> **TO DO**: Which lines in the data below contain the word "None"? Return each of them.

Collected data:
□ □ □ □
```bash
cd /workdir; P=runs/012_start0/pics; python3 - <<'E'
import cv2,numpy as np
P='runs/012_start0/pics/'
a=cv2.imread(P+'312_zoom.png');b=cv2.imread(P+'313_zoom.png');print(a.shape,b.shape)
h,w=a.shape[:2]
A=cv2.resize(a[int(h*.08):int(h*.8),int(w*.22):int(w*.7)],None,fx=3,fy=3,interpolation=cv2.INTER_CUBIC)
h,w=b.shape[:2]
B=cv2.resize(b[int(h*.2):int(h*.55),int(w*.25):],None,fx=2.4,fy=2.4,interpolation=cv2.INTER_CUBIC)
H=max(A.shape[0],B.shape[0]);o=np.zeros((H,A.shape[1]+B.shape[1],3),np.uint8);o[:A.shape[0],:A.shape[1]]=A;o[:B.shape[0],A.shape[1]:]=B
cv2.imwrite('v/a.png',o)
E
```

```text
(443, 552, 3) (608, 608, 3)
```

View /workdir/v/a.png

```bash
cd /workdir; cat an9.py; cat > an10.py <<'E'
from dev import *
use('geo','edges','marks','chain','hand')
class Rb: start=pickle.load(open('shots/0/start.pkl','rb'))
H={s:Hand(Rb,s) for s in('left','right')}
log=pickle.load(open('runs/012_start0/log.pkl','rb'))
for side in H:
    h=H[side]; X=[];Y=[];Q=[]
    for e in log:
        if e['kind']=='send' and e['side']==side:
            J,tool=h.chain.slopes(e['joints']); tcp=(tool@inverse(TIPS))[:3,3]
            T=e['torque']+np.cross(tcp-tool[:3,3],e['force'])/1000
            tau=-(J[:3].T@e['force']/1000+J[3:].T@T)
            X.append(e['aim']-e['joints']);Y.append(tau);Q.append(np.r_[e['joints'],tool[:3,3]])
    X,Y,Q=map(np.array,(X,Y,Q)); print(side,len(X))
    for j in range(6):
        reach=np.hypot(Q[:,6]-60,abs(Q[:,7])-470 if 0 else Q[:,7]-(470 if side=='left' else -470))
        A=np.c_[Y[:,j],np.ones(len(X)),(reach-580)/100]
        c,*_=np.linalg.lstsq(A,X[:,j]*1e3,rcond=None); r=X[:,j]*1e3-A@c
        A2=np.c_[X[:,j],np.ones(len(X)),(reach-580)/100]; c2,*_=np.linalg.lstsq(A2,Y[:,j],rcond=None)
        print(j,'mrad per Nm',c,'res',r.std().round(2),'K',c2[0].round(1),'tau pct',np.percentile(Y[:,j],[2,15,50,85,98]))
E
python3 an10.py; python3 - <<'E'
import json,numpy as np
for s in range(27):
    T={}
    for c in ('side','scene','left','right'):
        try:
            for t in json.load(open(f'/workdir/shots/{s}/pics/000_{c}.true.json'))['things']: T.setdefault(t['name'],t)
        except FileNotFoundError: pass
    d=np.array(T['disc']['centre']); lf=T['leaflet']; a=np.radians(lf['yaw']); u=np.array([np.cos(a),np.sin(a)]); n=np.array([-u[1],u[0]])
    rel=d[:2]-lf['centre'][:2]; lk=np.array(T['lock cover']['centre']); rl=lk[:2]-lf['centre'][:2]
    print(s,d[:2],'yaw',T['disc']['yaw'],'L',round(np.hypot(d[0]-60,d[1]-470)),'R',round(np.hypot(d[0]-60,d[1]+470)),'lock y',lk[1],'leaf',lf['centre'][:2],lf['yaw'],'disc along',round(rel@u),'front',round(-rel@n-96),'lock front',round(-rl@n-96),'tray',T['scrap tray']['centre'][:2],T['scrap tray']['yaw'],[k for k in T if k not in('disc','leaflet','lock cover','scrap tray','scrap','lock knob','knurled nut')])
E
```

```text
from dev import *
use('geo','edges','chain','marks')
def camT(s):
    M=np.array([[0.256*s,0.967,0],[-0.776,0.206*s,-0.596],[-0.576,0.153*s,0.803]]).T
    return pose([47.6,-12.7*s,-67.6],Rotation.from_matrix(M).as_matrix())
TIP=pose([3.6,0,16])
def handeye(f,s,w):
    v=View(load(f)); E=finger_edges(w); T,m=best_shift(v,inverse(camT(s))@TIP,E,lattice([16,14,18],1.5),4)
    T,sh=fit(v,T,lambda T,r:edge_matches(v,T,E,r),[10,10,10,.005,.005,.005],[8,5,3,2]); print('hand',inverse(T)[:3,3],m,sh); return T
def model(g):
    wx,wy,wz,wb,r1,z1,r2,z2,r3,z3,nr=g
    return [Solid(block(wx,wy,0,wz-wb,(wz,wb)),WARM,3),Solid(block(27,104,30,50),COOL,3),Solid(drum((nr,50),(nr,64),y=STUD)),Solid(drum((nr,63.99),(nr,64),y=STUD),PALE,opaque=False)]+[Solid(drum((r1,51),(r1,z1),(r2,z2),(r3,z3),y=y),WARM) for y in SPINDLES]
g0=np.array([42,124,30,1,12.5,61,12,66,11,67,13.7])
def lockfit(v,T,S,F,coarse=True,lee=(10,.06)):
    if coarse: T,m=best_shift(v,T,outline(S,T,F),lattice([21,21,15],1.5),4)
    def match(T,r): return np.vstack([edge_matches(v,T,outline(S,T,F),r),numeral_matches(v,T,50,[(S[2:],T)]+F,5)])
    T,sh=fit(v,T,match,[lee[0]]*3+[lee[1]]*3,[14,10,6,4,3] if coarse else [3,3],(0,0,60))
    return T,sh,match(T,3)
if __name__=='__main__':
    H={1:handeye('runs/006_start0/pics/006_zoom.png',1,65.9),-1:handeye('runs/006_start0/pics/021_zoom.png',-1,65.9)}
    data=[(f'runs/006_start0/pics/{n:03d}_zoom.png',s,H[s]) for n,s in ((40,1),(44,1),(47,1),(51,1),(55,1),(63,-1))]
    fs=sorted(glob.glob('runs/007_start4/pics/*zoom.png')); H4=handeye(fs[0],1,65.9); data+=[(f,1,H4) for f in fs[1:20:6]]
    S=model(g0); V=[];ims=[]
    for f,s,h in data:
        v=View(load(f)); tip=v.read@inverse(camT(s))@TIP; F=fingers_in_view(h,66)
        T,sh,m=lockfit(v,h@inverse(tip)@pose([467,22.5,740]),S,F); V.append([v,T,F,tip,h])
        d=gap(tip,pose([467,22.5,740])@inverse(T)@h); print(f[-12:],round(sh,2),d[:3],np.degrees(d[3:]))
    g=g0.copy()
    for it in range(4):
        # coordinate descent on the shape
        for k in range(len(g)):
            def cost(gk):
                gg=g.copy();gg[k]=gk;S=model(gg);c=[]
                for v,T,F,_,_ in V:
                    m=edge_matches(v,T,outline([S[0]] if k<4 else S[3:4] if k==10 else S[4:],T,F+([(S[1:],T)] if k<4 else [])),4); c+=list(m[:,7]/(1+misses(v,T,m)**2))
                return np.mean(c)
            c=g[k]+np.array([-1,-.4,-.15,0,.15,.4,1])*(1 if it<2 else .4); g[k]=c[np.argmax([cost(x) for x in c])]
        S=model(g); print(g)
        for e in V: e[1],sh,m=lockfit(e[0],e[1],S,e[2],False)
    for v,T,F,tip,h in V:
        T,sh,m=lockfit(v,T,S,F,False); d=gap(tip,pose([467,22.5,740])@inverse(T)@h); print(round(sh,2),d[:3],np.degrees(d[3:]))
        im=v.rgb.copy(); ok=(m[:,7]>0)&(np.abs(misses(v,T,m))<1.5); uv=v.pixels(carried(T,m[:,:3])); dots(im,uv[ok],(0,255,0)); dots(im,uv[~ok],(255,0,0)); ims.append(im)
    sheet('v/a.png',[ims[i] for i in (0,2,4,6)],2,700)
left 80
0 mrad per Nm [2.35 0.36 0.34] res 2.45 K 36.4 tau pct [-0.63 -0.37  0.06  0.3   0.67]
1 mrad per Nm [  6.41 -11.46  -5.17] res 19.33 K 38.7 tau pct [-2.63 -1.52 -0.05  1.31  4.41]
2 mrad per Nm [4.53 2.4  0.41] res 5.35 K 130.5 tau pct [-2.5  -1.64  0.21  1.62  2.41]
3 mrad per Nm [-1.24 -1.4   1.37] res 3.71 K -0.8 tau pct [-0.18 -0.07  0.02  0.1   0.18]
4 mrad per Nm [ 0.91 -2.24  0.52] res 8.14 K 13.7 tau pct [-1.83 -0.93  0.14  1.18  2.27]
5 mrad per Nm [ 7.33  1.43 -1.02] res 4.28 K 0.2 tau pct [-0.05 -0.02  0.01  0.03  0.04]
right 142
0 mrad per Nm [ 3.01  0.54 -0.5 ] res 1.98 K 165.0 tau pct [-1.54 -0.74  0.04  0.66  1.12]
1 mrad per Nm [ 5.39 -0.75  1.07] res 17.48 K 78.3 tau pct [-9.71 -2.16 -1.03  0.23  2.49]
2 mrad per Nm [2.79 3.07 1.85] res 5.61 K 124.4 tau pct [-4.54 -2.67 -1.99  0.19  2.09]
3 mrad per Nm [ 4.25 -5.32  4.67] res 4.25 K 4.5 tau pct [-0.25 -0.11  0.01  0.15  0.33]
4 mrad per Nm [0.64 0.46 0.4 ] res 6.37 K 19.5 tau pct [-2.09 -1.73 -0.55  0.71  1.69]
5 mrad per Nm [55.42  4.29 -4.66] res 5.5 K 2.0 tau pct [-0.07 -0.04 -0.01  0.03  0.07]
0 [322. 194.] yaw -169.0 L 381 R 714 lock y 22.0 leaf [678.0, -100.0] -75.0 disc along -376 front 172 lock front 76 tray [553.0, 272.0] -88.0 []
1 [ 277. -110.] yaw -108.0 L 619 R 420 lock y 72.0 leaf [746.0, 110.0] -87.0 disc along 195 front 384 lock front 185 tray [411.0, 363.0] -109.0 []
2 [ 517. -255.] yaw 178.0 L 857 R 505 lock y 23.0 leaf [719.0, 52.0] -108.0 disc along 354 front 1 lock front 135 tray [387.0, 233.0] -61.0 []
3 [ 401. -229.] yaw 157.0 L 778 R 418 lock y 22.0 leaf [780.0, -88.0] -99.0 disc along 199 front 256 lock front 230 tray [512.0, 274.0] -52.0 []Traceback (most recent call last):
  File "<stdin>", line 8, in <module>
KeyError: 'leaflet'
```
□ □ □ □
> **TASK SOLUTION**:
A=cv2.resize(a[int(h*.08):int(h*.8),int(w*.22):int(w*.7)],None,fx=3,fy=3,interpolation=cv2.INTER_CUBIC)
B=cv2.resize(b[int(h*.2):int(h*.55),int(w*.25):],None,fx=2.4,fy=2.4,interpolation=cv2.INTER_CUBIC)
        c,*_=np.linalg.lstsq(A,X[:,j]*1e3,rcond=None); r=X[:,j]*1e3-A@c
        A2=np.c_[X[:,j],np.ones(len(X)),(reach-580)/100]; c2,*_=np.linalg.lstsq(A2,Y[:,j],rcond=None)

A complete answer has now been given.